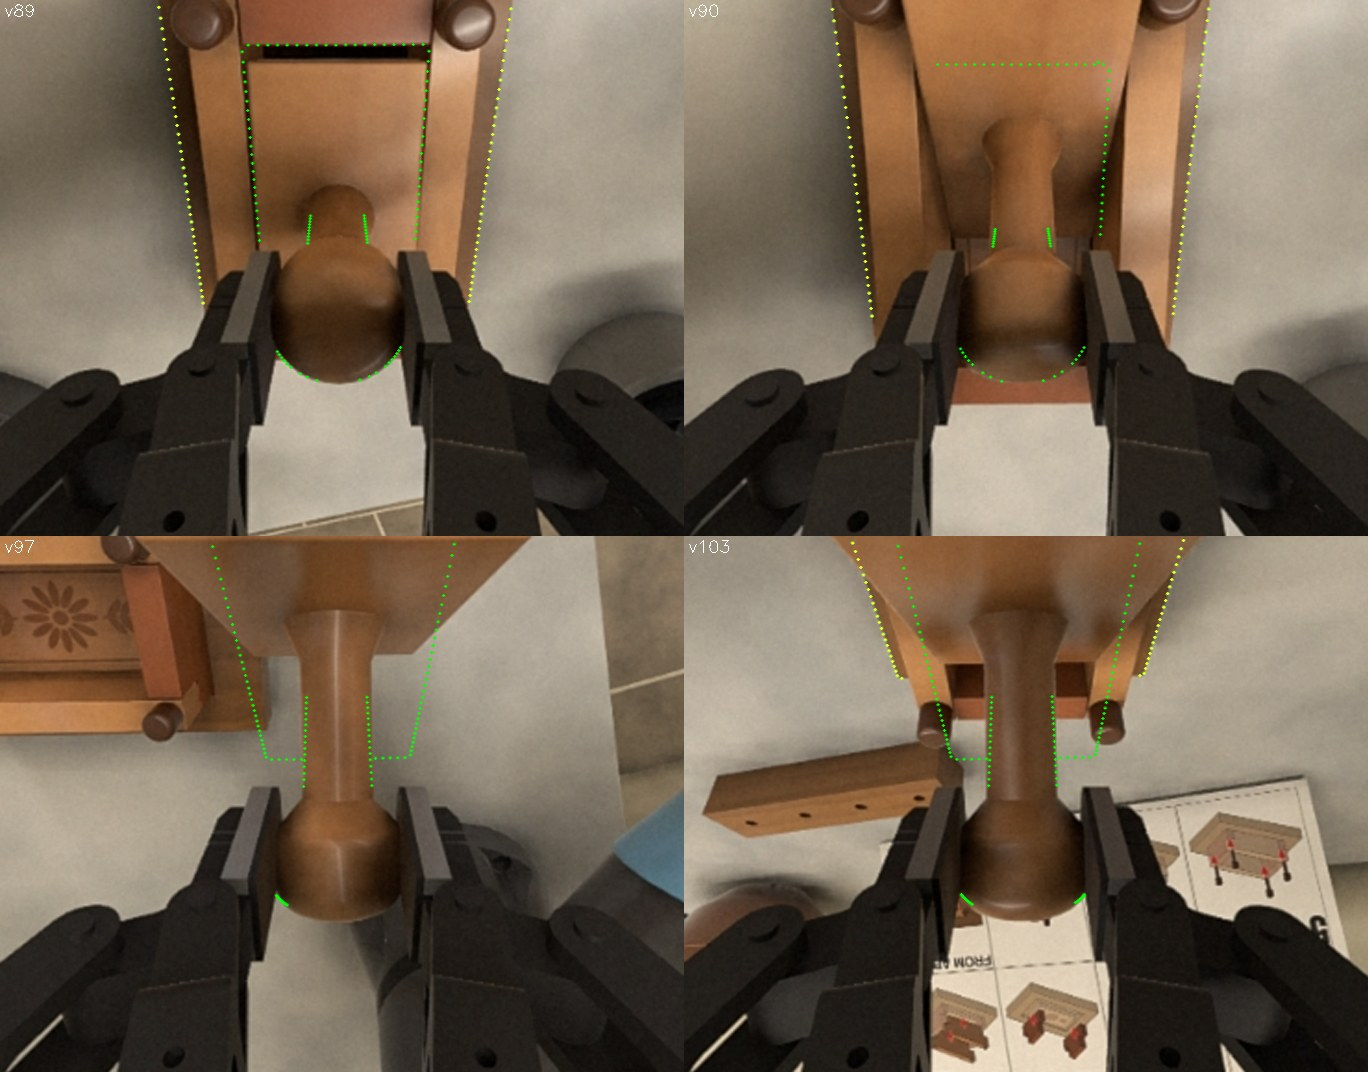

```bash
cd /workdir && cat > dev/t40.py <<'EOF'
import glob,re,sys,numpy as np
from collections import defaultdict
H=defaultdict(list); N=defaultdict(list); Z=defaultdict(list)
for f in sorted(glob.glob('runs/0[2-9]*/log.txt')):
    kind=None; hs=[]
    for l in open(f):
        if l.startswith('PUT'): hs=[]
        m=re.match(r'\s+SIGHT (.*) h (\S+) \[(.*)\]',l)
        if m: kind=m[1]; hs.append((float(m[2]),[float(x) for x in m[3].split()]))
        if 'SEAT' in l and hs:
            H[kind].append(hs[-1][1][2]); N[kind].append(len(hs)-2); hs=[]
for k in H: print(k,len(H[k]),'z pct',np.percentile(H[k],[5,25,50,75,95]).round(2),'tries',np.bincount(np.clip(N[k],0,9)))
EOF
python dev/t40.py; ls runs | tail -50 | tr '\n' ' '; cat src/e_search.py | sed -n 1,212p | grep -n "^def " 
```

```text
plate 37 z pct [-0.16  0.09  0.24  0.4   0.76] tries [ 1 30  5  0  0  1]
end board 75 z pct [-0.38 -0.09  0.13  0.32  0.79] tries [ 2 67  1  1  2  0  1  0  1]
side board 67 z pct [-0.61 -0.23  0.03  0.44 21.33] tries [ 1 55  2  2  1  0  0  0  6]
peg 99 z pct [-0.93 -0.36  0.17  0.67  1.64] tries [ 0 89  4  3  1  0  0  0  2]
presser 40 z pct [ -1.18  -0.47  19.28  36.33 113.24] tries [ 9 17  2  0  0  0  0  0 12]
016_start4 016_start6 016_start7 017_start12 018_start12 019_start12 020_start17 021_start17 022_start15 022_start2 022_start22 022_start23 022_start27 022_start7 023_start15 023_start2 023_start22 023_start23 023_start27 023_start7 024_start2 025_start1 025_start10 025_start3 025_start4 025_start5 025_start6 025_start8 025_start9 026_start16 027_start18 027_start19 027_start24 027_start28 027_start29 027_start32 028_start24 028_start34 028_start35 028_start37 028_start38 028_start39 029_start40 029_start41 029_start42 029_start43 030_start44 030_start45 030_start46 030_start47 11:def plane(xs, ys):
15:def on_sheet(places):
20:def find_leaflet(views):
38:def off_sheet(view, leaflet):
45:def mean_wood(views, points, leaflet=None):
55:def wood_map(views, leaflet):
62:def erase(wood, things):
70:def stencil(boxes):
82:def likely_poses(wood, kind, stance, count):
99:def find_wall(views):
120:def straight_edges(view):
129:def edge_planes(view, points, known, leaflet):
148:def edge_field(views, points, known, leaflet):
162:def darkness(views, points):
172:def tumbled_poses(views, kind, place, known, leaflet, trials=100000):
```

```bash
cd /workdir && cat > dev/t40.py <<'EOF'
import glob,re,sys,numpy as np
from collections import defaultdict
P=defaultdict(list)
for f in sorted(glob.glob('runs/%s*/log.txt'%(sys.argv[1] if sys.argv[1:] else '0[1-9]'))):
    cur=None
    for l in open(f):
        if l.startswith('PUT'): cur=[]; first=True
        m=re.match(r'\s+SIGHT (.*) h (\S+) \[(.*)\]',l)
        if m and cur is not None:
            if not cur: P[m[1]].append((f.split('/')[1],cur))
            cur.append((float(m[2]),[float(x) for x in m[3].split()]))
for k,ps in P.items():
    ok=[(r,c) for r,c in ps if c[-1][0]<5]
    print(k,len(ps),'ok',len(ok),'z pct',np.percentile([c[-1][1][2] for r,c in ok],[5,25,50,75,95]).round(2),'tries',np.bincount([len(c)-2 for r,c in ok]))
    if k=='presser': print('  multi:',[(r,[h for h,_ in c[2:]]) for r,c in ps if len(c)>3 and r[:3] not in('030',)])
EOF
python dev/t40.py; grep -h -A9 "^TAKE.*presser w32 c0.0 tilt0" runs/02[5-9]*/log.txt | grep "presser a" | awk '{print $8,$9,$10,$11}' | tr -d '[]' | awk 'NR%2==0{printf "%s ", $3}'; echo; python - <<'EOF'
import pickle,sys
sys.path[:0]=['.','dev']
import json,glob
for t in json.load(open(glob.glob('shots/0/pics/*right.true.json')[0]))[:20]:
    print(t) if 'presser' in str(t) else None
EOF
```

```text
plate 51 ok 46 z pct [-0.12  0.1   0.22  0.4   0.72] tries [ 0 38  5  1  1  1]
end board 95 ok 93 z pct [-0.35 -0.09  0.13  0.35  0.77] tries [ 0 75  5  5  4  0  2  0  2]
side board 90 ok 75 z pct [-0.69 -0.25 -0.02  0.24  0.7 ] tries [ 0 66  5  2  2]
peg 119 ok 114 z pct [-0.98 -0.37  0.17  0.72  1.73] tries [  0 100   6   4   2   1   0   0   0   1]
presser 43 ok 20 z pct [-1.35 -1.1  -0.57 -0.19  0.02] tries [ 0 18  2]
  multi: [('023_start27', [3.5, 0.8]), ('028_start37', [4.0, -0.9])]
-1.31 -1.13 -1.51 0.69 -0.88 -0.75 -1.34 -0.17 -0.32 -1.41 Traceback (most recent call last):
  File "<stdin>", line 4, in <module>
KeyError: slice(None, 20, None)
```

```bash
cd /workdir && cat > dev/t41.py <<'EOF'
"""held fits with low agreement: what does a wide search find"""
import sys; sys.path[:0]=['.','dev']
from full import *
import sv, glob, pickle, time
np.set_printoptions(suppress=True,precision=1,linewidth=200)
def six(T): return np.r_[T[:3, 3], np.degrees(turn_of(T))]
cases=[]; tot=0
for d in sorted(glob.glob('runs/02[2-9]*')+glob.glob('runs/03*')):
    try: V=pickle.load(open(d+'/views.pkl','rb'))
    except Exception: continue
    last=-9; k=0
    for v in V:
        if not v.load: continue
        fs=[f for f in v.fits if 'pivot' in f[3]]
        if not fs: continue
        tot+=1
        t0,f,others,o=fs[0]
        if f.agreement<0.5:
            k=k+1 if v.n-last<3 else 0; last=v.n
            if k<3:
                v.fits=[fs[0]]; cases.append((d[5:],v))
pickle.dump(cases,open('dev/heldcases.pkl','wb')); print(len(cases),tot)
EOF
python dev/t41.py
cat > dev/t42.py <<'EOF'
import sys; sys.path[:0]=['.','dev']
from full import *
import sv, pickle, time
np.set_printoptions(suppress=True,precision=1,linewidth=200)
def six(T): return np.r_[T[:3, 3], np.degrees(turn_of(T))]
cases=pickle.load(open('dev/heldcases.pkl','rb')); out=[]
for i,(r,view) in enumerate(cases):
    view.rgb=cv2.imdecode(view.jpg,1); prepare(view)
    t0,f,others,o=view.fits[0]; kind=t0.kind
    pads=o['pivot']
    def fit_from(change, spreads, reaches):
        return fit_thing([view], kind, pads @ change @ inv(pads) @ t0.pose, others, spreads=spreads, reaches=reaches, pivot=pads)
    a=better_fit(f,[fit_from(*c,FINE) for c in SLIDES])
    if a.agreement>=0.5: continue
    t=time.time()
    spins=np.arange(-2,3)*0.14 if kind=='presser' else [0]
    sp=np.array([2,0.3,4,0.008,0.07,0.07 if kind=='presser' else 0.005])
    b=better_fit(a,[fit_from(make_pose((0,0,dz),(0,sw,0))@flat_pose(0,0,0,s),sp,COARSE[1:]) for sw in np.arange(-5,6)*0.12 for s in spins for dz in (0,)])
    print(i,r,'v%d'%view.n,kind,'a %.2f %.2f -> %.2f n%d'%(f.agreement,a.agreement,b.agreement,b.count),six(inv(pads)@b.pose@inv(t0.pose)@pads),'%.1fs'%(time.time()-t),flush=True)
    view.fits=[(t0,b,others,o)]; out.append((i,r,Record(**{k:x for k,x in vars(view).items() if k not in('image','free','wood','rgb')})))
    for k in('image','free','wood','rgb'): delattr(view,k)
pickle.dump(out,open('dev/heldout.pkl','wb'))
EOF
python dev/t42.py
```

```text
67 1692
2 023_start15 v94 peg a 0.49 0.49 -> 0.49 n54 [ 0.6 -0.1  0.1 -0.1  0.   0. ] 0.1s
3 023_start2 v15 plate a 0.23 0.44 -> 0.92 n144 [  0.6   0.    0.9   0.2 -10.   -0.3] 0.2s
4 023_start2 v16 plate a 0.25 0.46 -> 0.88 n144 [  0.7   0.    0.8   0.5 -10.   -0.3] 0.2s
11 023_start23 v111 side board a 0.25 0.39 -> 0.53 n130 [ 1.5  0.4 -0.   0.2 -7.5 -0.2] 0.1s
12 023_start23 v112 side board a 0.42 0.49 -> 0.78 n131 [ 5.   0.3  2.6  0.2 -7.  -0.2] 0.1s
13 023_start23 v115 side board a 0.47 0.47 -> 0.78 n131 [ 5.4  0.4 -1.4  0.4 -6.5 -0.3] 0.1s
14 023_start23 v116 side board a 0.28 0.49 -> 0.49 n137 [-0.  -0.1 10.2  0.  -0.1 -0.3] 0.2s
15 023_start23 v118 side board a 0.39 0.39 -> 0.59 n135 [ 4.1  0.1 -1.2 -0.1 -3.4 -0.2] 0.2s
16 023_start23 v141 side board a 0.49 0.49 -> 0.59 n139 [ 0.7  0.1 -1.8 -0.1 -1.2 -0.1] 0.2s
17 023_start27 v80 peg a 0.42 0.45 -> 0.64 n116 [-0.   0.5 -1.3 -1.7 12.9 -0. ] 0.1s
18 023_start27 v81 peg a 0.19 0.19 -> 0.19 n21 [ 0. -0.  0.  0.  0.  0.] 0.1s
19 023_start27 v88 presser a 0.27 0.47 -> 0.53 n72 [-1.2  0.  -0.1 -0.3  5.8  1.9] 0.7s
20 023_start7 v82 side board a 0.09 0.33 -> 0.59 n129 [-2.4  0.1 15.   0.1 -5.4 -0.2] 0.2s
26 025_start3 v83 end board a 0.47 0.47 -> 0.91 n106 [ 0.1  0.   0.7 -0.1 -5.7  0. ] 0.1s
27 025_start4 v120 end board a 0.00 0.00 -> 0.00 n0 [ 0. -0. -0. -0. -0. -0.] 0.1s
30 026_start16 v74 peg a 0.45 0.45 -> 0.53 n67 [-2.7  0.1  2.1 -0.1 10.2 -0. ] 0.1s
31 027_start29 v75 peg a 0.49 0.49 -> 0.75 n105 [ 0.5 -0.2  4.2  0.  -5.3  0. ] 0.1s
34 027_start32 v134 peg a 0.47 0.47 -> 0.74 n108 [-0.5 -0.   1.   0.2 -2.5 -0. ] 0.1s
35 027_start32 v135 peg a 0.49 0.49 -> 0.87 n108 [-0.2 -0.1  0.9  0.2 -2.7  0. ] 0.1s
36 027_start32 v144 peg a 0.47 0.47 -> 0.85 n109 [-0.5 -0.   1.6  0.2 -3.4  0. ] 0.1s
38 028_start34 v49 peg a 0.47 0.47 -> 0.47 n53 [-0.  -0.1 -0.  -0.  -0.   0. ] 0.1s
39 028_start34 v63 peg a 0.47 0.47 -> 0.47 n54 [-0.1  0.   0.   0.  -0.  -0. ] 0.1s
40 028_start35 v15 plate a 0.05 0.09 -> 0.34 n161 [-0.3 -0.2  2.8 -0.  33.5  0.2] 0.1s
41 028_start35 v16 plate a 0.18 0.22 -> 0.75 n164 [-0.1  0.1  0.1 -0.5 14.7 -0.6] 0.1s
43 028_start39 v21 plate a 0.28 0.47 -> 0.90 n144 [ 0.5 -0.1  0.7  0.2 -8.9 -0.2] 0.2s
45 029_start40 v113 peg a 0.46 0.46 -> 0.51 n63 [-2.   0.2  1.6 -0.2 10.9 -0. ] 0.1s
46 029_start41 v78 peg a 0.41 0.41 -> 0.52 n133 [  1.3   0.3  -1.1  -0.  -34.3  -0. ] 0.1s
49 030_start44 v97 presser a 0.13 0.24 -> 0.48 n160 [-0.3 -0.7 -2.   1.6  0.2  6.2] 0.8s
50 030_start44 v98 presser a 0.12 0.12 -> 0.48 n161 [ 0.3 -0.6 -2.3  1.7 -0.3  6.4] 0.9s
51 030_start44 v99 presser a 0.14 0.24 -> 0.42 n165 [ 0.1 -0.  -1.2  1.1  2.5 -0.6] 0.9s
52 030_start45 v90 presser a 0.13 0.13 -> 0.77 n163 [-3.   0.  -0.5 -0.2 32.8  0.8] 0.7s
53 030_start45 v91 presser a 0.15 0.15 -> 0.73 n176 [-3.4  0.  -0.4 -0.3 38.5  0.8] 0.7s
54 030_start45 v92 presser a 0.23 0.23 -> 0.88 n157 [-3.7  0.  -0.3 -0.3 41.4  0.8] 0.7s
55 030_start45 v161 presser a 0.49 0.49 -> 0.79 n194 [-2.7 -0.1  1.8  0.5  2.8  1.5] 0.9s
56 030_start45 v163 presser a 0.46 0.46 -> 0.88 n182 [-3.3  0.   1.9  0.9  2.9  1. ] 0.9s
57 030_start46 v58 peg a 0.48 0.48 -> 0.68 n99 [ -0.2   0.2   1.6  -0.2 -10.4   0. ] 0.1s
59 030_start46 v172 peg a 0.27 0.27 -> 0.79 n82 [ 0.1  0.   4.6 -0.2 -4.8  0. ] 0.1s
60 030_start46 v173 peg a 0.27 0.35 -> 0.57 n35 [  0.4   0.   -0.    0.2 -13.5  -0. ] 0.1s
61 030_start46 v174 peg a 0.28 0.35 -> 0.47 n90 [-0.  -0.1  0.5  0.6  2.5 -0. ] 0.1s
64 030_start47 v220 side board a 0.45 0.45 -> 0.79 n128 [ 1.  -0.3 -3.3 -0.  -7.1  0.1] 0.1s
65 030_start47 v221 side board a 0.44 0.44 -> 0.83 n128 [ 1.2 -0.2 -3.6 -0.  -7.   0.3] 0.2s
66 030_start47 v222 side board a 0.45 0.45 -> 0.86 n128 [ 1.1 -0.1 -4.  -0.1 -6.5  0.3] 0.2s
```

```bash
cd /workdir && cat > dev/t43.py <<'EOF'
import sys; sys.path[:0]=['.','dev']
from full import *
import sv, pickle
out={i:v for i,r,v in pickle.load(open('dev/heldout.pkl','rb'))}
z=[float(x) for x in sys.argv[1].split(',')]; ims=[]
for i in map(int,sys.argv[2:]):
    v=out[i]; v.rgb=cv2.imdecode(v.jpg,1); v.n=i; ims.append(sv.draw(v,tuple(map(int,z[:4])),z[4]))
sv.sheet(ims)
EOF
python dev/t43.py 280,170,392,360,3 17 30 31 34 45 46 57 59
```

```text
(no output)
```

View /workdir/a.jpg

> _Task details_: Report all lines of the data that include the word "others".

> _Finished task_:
        t0,f,others,o=fs[0]
    t0,f,others,o=view.fits[0]; kind=t0.kind
        return fit_thing([view], kind, pads @ change @ inv(pads) @ t0.pose, others, spreads=spreads, reaches=reaches, pivot=pads)
    view.fits=[(t0,b,others,o)]; out.append((i,r,Record(**{k:x for k,x in vars(view).items() if k not in('image','free','wood','rgb')})))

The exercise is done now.